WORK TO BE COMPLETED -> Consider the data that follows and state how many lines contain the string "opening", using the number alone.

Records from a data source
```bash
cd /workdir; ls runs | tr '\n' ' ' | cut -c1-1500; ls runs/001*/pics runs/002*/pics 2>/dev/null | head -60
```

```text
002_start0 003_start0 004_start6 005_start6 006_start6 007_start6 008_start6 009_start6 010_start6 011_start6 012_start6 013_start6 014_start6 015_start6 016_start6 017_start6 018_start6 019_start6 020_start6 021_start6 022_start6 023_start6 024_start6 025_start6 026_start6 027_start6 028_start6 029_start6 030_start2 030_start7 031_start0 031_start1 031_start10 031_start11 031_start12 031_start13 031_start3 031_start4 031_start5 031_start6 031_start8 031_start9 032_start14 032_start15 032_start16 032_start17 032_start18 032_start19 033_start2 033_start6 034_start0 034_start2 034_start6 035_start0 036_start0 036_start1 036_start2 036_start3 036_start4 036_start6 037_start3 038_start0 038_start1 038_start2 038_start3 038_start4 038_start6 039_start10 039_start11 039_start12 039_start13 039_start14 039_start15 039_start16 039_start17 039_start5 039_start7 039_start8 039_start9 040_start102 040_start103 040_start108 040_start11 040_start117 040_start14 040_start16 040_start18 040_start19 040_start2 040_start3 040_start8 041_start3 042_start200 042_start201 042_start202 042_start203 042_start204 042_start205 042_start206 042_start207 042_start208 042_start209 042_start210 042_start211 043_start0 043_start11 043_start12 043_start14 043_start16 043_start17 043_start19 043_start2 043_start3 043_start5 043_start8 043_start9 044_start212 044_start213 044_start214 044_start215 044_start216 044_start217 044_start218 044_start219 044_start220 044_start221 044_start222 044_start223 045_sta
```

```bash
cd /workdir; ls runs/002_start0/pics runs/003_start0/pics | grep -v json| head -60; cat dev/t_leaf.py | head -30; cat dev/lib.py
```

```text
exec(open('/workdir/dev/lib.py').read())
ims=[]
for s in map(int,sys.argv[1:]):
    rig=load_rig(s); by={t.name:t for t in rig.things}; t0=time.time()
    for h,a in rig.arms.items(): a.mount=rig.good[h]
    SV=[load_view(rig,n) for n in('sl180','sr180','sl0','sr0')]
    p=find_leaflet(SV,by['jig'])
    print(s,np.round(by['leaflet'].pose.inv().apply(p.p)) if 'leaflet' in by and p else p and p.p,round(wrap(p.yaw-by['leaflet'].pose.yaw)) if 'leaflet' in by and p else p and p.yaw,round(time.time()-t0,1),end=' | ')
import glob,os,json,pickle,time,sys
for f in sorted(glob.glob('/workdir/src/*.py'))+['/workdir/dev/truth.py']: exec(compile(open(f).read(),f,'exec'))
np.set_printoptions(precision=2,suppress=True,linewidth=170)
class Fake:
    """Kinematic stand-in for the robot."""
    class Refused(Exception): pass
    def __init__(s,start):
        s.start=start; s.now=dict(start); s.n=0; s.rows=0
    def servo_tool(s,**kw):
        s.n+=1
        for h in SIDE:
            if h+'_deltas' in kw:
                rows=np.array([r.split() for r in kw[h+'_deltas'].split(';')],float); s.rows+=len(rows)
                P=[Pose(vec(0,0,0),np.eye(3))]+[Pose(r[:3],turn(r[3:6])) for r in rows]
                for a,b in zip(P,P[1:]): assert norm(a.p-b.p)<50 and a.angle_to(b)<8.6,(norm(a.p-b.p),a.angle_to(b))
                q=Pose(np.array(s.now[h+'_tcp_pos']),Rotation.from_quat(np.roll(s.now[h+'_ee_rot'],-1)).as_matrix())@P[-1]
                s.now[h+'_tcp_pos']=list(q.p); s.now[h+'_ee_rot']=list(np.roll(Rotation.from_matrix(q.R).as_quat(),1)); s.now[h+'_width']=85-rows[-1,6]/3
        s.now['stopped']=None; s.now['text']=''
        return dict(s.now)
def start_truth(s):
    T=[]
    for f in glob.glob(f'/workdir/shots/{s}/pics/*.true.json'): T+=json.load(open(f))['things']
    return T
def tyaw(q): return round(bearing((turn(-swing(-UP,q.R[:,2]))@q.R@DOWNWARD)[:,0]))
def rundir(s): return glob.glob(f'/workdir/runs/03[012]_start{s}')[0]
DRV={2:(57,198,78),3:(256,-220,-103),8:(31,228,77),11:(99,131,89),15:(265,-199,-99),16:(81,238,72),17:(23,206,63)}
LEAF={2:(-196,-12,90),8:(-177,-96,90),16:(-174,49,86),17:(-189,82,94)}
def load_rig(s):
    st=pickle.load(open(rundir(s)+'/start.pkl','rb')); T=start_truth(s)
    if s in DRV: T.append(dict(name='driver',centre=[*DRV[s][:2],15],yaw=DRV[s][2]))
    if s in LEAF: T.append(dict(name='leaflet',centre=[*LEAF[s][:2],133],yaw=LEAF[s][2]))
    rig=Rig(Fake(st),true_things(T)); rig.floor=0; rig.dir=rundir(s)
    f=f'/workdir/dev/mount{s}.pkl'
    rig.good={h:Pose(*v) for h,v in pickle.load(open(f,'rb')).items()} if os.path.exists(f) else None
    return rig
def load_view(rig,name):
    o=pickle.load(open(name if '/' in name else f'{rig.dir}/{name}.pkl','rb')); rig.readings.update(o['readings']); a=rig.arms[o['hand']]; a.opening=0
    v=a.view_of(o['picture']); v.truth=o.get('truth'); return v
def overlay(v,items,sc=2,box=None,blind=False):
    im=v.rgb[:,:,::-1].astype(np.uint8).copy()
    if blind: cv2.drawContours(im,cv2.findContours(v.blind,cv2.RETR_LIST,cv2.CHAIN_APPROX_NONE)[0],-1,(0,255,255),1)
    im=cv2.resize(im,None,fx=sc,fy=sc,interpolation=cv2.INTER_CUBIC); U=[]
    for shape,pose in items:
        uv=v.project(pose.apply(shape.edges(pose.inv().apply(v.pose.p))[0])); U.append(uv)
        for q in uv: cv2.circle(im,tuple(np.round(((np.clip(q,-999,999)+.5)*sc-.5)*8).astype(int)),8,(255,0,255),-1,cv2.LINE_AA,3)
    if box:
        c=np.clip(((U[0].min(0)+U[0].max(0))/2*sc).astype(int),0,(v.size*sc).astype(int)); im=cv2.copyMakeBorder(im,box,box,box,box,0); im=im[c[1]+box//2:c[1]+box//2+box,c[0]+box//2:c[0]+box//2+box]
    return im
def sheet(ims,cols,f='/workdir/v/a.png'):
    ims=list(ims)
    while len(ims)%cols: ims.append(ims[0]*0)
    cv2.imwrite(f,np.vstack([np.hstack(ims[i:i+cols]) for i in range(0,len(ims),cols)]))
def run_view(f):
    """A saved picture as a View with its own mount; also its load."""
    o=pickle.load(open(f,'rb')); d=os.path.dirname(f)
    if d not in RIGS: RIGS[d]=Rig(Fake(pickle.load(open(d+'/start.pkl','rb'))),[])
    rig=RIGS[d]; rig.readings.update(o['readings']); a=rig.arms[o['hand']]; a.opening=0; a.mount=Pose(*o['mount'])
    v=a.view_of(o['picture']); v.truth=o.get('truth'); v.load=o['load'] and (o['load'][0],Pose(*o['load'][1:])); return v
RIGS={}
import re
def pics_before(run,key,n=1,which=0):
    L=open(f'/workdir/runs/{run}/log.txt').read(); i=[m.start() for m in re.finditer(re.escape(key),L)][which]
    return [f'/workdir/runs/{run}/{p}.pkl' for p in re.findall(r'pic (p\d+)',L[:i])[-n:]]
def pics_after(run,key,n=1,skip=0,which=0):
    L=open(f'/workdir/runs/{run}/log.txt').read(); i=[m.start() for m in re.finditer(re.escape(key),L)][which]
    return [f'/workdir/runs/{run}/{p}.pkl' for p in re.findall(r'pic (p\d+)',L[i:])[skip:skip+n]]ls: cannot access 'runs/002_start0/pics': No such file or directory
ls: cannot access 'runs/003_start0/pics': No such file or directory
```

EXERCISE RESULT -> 2